TAKVA DA ON TEMEL İBADET

1) İNFAK ve SEVGİ
Takva sahipleri, bollukta da darlıkta da infak ederler. (Ali İmran 3/134) Gerçekten takva sahipleri cennetlerde ve pınar başlarındadır… Mallarında, muhtaç ve yoksullar için bir hak vardır. (Zariyat 51/15, 19) İnfak ; sahip olduklarımızdan ihtiyaç sahipleri için pay ayırarak vermedir. Bu verme, insanlığa, hatta tüm canlıların yararına yöneliktir. Zengin, yoksul ayrımı yapmadan bütün iman edenler için konulmuş eğitici ve erdirici en mükemmel ibadetlerdendir. İnfak; Allah’a olan sevginin, güvenin ve teslimiyetin bir ifadesidir. Paradan, maldan yapıldığı gibi güzel söz söylemek, güler yüz göstermek de bir infaktır. Ayrıca dertli bir insanı teselli etmek, güçsüz yaşlı birine yardım etmek, hasta ziyaretleri ile moral vermekte bir infak şeklidir. Zekat, sadaka ve fitre miktarı tayin edilmiş sınırlı bir yardımdır. Oysa infak, sahip olunanlardan gönlün dilediği kadar ayırdığı sınırsız bir vermedir.
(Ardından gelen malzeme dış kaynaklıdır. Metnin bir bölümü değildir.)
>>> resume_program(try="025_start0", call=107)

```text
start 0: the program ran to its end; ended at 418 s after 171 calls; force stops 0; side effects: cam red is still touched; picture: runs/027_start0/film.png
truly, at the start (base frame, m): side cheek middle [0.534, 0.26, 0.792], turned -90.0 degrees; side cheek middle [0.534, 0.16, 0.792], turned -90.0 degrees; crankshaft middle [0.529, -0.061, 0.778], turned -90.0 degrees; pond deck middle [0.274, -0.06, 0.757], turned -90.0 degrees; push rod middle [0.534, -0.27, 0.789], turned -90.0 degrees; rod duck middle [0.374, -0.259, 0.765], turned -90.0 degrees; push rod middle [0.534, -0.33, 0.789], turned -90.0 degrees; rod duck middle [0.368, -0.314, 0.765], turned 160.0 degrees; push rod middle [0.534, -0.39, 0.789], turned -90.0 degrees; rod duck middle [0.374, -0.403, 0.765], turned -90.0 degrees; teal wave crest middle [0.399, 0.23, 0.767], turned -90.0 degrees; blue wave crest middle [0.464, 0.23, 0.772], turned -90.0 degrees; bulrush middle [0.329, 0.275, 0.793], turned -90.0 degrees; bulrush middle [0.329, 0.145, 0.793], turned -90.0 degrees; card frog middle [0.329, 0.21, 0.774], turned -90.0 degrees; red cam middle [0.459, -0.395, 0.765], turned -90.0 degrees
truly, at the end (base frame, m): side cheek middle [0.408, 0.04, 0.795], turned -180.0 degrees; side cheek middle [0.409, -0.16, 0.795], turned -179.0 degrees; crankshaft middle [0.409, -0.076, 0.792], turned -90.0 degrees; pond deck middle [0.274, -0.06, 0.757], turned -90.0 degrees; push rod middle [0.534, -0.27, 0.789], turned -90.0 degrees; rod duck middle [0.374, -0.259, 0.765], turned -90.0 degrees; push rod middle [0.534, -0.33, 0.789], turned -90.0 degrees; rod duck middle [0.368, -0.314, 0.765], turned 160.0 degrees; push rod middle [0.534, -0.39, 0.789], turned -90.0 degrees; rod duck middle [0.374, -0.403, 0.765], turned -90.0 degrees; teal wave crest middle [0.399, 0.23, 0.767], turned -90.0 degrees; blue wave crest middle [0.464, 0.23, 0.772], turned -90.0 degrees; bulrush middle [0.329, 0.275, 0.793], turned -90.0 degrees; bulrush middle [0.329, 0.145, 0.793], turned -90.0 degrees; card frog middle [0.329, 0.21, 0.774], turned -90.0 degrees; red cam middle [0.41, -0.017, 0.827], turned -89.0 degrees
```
Takva ehli, Yüce Allah’ın verdiği nimetleri, varlıkta da yoklukta da başkalarıyla paylaşırlar. Fakirlikte de zenginlikte de verme ilahi ahlakın oluşmasına vesile olur. Kur’an infakın prensibini şöyle veriyor. Bakara 2/219 : «…Helal kazancınızın size ve bakmakla yükümlü olduklarınıza yeterli olanından artanını verin…» İnfak kimlere verilmelidir :

Bakara 2/215 : «…İnfak ettiğiniz mal ve nimet; ana-baba, yakınlar, yetimler, yoksul ve çaresizler ve yolda kalan için olmalıdır…» Şu halde öncelik, kendi akrabamızın yoksullarına olmalı ve daire gittikçe büyütülmelidir.

İnfak; hayır işleri, salih amel, çok çalışma ve yaratılanları sevmek’i içine alır.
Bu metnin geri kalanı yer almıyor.